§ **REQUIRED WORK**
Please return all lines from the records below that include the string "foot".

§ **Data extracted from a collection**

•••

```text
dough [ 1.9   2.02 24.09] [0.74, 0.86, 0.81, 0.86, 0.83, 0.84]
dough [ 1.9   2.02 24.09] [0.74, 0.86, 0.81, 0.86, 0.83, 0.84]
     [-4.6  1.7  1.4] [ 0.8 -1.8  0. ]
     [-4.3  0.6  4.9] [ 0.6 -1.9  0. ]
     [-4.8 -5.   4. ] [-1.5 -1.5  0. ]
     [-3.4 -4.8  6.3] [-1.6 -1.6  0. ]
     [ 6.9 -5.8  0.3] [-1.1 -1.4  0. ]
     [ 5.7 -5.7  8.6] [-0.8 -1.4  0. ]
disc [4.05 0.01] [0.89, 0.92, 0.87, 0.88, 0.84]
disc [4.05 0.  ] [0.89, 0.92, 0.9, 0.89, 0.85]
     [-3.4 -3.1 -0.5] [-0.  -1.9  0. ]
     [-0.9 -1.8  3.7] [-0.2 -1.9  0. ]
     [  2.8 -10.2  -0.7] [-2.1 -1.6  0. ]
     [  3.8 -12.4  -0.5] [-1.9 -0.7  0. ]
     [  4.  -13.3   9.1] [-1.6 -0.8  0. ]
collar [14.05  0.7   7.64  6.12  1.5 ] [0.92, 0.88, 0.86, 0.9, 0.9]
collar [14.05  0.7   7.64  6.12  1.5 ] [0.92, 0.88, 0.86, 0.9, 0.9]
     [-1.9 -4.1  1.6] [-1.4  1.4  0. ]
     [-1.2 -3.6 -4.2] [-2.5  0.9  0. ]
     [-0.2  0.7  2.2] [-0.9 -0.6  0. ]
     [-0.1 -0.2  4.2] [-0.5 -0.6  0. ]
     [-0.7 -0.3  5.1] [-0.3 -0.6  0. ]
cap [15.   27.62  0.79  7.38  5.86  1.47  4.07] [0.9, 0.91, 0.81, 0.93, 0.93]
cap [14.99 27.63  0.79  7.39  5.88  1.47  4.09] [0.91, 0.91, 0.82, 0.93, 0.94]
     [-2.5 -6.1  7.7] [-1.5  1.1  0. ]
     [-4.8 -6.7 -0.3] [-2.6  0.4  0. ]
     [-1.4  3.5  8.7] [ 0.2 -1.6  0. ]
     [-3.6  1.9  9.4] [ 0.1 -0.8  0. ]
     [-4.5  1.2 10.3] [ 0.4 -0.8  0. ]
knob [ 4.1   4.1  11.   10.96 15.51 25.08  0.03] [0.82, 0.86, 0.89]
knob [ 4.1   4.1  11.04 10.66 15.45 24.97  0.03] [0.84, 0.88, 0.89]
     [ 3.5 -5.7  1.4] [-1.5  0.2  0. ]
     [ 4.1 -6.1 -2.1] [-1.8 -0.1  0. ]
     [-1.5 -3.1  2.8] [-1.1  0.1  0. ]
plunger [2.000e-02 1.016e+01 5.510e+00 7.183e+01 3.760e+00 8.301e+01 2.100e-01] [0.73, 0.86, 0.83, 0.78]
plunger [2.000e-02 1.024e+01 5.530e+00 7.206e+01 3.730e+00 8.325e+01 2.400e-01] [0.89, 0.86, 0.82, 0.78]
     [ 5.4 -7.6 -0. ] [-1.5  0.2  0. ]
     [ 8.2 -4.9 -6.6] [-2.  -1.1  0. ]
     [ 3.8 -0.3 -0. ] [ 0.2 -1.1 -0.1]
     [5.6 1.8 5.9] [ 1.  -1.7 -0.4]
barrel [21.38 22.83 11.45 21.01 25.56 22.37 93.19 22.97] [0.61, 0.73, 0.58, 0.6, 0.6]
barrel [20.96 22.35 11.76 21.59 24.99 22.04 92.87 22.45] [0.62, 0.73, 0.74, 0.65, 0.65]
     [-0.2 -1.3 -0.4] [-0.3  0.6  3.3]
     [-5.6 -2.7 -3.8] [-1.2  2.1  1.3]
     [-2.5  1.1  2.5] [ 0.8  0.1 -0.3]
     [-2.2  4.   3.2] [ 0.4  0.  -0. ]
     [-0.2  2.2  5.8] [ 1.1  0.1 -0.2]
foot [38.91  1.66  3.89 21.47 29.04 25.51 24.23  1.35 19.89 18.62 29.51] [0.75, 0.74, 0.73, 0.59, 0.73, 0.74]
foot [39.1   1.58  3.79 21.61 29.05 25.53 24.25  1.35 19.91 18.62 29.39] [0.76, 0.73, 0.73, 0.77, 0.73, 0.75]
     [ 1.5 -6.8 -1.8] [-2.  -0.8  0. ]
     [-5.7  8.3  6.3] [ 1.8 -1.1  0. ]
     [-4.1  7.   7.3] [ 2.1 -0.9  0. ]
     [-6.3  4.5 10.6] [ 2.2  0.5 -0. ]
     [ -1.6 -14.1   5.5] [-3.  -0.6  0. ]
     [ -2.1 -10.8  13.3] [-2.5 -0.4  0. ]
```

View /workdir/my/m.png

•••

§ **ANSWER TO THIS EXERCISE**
foot [38.91  1.66  3.89 21.47 29.04 25.51 24.23  1.35 19.89 18.62 29.51] [0.75, 0.74, 0.73, 0.59, 0.73, 0.74]
foot [39.1   1.58  3.79 21.61 29.05 25.53 24.25  1.35 19.91 18.62 29.39] [0.76, 0.73, 0.73, 0.77, 0.73, 0.75]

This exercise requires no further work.